Randomized Nyström approximation of non-negative self-adjoint operators
David Persson, Nicolas Boullé, Daniel Kressner
TL;DR
This work develops an infinite-dimensional Nyström approximation for non-negative self-adjoint trace-class operators, extending the finite-dimensional Nyström and recent operator-SVD frameworks to Hilbert spaces. The authors replace standard Gaussian sketches with Gaussian-process-based draws to create infinite-dimensional random features, derive structural and probabilistic bounds in operator, trace, and Hilbert–Schmidt norms, and establish a continuity argument to transfer finite-dimensional results to the infinite-dimensional setting.
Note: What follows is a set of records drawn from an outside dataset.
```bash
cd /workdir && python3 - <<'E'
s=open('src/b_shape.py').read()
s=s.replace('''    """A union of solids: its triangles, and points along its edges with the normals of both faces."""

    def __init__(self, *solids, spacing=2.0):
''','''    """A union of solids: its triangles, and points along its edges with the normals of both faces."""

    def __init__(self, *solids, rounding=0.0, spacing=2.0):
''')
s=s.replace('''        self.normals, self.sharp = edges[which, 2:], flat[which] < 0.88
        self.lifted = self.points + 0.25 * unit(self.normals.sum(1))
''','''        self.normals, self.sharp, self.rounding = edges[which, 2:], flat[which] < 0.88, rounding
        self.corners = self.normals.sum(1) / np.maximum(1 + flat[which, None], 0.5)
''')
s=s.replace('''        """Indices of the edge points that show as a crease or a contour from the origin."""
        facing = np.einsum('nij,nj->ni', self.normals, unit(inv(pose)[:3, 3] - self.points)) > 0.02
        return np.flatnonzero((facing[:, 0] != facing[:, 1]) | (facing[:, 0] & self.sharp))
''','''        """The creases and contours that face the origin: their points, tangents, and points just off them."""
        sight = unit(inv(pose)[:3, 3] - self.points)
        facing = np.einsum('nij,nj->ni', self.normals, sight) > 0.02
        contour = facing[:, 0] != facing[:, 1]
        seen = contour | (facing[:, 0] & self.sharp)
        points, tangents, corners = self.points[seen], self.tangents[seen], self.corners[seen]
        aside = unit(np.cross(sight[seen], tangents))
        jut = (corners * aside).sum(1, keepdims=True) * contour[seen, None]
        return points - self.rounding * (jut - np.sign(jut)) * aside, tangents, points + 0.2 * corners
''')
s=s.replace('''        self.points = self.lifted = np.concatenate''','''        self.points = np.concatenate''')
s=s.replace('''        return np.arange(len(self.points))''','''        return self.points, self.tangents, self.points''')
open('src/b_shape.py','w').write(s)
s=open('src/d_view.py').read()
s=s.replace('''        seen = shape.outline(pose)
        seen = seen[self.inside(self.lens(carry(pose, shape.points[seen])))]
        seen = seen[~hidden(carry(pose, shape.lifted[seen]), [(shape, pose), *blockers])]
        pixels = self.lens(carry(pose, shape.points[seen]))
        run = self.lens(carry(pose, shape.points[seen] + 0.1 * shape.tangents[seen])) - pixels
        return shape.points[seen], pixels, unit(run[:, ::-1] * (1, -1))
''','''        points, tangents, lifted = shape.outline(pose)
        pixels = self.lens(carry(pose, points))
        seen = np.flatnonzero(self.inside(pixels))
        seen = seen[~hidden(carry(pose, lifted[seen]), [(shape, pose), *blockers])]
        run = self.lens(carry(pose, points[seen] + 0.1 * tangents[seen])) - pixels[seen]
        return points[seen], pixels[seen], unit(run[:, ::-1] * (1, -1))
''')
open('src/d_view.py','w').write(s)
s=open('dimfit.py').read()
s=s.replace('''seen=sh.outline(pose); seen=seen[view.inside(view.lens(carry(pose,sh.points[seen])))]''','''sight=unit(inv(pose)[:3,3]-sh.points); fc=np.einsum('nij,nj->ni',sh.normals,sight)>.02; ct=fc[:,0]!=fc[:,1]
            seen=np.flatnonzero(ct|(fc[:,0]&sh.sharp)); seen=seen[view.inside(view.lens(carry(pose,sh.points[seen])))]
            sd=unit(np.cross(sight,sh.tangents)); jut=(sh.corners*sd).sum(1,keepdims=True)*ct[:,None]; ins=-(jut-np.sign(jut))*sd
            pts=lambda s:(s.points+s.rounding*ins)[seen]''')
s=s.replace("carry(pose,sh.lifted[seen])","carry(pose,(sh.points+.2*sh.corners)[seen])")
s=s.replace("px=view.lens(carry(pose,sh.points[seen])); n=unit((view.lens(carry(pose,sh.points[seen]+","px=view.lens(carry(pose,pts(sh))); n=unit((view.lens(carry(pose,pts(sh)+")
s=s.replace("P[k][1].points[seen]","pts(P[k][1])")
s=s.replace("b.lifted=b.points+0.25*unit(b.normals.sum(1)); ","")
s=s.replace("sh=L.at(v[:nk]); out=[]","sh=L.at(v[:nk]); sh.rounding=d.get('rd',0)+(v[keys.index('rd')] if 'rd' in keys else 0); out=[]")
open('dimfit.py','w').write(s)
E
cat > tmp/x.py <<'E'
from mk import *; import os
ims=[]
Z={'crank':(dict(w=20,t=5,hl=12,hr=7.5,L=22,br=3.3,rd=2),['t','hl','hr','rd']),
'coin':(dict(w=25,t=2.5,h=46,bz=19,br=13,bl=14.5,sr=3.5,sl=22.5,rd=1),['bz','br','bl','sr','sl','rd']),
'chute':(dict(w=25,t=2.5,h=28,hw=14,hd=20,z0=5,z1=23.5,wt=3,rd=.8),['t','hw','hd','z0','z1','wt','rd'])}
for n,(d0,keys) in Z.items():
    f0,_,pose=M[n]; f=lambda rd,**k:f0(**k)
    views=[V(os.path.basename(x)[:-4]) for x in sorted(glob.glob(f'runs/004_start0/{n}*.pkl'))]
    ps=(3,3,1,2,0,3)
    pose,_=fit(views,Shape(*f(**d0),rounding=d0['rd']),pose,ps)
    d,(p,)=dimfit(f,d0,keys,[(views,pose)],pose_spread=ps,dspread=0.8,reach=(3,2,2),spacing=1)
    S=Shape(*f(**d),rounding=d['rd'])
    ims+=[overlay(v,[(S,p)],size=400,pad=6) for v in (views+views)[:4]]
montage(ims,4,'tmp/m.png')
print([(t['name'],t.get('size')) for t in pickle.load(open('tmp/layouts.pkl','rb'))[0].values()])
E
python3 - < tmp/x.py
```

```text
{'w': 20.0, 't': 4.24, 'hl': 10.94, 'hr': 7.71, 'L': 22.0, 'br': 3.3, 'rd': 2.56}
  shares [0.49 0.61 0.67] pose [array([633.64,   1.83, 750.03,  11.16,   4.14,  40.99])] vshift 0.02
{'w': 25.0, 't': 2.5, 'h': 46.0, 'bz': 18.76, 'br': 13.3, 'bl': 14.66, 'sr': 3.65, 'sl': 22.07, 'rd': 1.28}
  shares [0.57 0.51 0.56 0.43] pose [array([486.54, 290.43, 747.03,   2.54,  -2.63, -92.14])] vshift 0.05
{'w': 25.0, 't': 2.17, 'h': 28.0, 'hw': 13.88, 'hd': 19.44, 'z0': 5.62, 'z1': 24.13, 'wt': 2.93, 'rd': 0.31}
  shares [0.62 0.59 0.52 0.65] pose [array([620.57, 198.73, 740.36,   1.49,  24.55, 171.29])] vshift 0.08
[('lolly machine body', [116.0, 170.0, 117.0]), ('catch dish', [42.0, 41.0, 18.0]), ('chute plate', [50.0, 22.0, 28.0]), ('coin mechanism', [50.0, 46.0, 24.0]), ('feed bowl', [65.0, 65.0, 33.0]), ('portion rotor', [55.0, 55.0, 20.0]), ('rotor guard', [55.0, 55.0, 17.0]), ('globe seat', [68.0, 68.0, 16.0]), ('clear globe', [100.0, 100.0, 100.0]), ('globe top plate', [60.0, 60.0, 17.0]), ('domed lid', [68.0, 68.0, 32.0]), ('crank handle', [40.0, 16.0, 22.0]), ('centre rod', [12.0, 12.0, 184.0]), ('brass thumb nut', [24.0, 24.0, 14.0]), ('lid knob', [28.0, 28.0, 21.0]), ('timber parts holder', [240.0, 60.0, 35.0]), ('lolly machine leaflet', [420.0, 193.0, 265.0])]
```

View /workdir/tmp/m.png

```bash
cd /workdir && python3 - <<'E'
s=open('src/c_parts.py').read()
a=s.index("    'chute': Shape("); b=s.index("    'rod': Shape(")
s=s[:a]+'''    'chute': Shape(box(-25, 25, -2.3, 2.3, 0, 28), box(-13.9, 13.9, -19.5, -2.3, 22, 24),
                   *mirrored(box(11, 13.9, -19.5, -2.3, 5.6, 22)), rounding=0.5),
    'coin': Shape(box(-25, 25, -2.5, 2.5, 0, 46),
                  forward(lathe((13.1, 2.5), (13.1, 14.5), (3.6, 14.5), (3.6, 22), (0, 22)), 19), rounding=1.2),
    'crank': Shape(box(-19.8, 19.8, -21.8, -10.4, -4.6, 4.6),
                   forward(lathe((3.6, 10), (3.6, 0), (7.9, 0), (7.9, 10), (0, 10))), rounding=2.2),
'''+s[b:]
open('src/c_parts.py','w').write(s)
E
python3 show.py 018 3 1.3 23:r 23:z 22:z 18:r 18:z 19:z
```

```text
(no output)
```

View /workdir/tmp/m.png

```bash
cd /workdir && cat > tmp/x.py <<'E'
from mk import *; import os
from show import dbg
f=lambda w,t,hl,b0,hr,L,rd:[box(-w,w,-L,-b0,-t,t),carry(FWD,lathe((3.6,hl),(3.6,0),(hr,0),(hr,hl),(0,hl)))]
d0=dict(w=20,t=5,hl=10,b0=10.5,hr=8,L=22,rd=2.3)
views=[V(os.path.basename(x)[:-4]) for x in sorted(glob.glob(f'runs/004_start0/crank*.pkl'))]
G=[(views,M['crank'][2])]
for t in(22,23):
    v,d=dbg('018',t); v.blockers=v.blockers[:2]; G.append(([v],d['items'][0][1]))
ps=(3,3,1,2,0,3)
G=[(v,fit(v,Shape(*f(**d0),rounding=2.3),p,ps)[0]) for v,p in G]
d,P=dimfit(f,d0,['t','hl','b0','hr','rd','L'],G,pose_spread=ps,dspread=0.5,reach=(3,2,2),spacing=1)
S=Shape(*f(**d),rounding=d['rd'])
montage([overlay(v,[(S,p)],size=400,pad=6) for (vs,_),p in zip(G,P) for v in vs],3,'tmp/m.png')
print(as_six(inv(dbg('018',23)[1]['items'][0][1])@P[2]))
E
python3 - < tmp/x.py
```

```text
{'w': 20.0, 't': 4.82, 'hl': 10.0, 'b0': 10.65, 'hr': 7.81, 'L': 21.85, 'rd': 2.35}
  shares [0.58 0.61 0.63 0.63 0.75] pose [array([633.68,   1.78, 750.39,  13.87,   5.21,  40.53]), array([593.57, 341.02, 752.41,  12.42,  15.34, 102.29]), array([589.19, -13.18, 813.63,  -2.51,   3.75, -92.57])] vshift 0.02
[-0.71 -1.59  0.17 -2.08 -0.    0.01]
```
They also provide improved bounds for the infinite-dimensional randomized SVD and validate the approach via numerical experiments on Gaussian-process kernels and Bayesian inverse problems. The results enable efficient low-rank approximations of integral operators and offer practical tools for GP sampling and operator learning in scientific computing.
Abstract
The randomized singular value decomposition (SVD) has become a popular approach to computing cheap, yet accurate, low-rank approximations to matrices due to its efficiency and strong theoretical guarantees. Recent work by Boullé and Townsend (FoCM, 2023) presents an infinite-dimensional analog of the randomized SVD to approximate Hilbert-Schmidt operators. However, many applications involve computing low-rank approximations to symmetric positive semi-definite matrices. In this setting, it is well-established that the randomized Nyström approximation is usually preferred over the randomized SVD. This paper explores an infinite-dimensional analog of the Nyström approximation to compute low-rank approximations to non-negative self-adjoint trace-class operators. We present an analysis of the method and, along the way, improve the existing infinite-dimensional bounds for the randomized SVD. Our analysis yields bounds on the expected value and tail bounds for the Nyström approximation error in the operator, trace, and Hilbert-Schmidt norms. Numerical experiments on integral operators arising from Gaussian process sampling and Bayesian inverse problems are used to validate the proposed infinite-dimensional Nyström algorithm.